|
Maasai vow to shed blood
13/03/2005 23:35 - (SA)
Olo Longonot, Kenya - Kenyan Maasai tribesmen "will fight until the last man" for their land and access to water, a government minister warned over the weekend, heightening tension between the tribe and other ethnic groups.
"The Maasais will fight until the last man to reclaim their land and water," Minister of State in the presidency William Ole Ntimama told up to 1 000 people attending the burial of two Maasai herdsmen who were killed by police last month in the country's central Rift Valley region.
"We have the right to be in Mau Mahiu and Naivasha regions," Ntimama, himself a Maasai, said late on Saturday, speaking in his native Maasai language.
Ntimama was referring to the dry regions in the Rift Valley province where warriors from the Maasai and Kikuyu tribes have fought since January over rights to grazing land and water resources, killing at least 21 people, including the Maasai herders.
As a result of the clashes, thousands of villagers have fled the plains on the foot of Mount Longonot volcano, about 60km northwest of Nairobi, to safer areas amid a lingering threat of renewed clashes.
"The community has been branded as criminals by the government while other communities are favoured," Ntimama said, apparently referring to Kikuyu tribesmen, who share the same ethnic group with President Mwai Kibaki.
"The government should find a lasting solution to the water problem and land. Anybody, be they in the government or anywhere, who thinks that the Maasais will move out of Mai Mahiu and Naivasha is dreaming," Ntimama said.
"This is the land of our forefathers which was taken forcefully by the colonialists.

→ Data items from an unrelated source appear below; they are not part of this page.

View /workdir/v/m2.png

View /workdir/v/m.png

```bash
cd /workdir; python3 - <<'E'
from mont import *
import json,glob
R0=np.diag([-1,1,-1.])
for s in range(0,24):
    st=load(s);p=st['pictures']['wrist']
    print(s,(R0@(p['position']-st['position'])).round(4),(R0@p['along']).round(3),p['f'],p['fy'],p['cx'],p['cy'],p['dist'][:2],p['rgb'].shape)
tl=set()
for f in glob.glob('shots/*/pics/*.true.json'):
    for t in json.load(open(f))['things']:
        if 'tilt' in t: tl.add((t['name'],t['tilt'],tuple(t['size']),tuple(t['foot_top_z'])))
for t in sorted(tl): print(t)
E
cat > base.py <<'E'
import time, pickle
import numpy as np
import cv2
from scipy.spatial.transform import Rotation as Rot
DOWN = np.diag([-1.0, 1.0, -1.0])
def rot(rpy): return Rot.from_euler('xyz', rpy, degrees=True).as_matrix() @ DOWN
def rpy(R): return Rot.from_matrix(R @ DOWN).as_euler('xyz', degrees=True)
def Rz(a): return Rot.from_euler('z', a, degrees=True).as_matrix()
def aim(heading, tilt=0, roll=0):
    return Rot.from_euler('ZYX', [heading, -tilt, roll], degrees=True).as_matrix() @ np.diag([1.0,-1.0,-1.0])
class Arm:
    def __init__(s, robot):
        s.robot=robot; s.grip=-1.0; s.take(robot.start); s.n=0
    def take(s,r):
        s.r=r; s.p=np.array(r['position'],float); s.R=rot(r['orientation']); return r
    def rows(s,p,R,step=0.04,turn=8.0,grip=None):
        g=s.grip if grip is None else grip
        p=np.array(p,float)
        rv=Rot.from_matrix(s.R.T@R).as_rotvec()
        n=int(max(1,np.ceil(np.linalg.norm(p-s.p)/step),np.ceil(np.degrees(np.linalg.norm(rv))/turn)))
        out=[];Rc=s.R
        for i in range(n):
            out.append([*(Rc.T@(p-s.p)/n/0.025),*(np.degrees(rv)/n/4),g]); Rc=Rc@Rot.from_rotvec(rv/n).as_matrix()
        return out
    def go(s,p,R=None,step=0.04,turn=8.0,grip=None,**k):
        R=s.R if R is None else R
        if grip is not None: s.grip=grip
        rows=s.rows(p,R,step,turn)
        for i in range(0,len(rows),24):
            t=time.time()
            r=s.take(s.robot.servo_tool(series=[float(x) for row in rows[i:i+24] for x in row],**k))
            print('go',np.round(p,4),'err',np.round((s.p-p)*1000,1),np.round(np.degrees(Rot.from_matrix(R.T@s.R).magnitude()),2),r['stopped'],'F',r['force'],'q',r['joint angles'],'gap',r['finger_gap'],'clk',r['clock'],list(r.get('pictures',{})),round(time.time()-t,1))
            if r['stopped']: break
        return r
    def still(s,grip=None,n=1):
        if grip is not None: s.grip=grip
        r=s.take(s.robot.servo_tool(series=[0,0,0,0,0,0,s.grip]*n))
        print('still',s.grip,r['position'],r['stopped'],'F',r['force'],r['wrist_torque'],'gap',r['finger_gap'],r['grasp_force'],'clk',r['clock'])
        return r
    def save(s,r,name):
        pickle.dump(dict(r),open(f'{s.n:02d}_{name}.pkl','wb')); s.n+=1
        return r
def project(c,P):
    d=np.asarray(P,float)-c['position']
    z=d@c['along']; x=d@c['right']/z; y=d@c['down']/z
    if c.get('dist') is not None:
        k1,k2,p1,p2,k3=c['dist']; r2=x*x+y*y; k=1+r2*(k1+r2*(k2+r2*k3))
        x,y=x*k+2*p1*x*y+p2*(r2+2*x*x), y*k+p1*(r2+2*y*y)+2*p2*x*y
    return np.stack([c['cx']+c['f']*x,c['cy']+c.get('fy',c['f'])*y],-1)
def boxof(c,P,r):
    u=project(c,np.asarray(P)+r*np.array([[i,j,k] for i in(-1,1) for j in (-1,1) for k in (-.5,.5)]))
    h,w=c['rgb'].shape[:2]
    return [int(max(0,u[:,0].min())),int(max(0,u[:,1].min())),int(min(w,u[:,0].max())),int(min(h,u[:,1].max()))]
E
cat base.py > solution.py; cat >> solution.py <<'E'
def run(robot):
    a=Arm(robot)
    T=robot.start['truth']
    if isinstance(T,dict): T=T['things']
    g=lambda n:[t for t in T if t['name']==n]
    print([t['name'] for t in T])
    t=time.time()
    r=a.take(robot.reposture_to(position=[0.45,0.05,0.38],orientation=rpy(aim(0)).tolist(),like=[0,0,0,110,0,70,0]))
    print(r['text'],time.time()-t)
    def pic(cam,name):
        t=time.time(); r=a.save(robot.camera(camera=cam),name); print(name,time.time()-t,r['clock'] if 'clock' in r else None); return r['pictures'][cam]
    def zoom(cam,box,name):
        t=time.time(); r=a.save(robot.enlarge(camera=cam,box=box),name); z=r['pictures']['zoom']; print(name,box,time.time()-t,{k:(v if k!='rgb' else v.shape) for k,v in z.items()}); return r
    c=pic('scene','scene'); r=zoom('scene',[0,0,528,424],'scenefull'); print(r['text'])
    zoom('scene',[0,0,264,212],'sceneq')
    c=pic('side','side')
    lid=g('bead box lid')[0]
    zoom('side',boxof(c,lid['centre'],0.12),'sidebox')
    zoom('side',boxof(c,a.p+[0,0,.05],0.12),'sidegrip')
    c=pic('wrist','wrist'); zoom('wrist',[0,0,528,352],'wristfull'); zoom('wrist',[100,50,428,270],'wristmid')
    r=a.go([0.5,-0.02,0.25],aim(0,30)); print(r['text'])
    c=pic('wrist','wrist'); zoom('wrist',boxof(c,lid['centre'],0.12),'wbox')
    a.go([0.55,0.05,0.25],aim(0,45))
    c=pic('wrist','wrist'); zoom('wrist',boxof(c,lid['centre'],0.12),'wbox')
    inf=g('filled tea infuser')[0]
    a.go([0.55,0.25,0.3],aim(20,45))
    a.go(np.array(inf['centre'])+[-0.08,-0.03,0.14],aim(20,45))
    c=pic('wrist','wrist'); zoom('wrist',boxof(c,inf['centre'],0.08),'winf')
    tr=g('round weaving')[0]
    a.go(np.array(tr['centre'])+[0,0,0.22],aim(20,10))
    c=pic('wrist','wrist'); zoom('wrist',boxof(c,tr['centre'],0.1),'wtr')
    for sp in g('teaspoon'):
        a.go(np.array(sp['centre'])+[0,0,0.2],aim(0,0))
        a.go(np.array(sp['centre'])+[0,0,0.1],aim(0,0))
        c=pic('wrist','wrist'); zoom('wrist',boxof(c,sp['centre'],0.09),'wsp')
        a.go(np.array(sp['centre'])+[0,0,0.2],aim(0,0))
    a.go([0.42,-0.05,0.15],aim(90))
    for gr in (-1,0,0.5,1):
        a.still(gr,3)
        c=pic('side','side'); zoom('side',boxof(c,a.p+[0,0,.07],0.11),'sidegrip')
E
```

We are not leaving," he vowed.
The plains in the centre of dispute were occupied by the Maasai herdsmen since pre-colonial times up to the 1970s, when the country's founding president Jomo Kenyatta, himself a Kikuyu, allocated land to his tribesmen.
But drought and animosity has fanned the latest round of tension between the two tribes that have been at loggerheads since 1970s, when Kikuyu first started farming in plains that offer grazing land to Maasais.
Ntimama, a self-declared Maasai tribal chief, was implicated in tribal clashes between 1991 to 1993 in the east African nation, which claimed hundreds of lives and displaced up to 300 000 villagers. But he denied any wrongdoing.